CAD: The Middle Path Nobody Talks About Enough
CAD means Cash Against Documents. The seller ships, sends documents through the banking channel, and the buyer pays the bank to release them. Without the documents, the buyer can't clear the container at destination.
It's cheaper than an LC. Faster to set up. No application forms, no collateral with the bank, no document scrutiny by a bank officer in another country.
But here's the catch — CAD doesn't have a bank guarantee behind it. If the buyer simply refuses to pay and walk away from the documents, the seller is stuck with a container sitting at a foreign port, racking up demurrage at $150-200 per day, with the only options being to find another buyer locally (usually at a heavy discount) or ship it back.

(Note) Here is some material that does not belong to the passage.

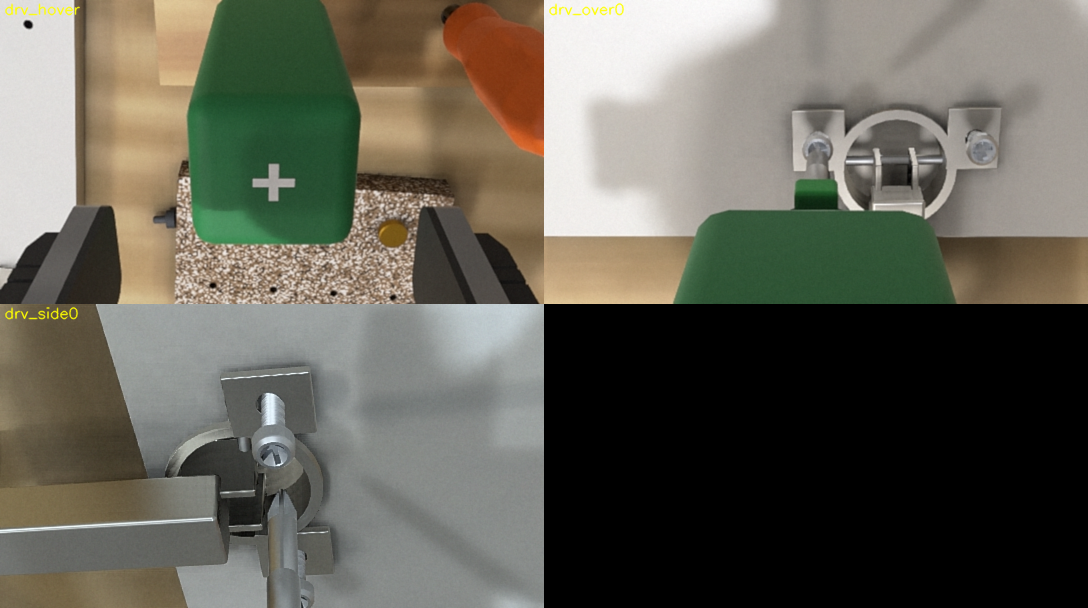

We use CAD with buyers we've shipped to 4-5 times on LC and who've never given us trouble. It's a trust-graduation step. LC for new buyers, CAD once they've proven themselves, TT split arrangements once we genuinely know each other.
So Which One Should You Actually Use?
If you're a new buyer importing rice from Pakistan for the first time, open a sight LC. Pay the bank fees. Don't argue. Any serious exporter will work with you on documents and shipment timing, but they're not shipping a $200K container on a 30% advance to someone they met on LinkedIn six weeks ago.
If you've done 3-4 shipments cleanly, ask about CAD. You'll save banking costs and shorten the transaction timeline by 10-15 days.
If you've been buying for two years and the relationship is solid, negotiate a TT structure that works for both sides. Maybe 25% advance, 75% against scanned BL. Maybe 50/50. Whatever fits the cash flow on both ends.
The payment terms agri commodity buyers should care about aren't really about LC versus TT. They're about what stage of the relationship you're in, and whether both parties are being honest about that stage.
What does your bank actually charge for an LC opening in your country? Because that number alone changes the conversation.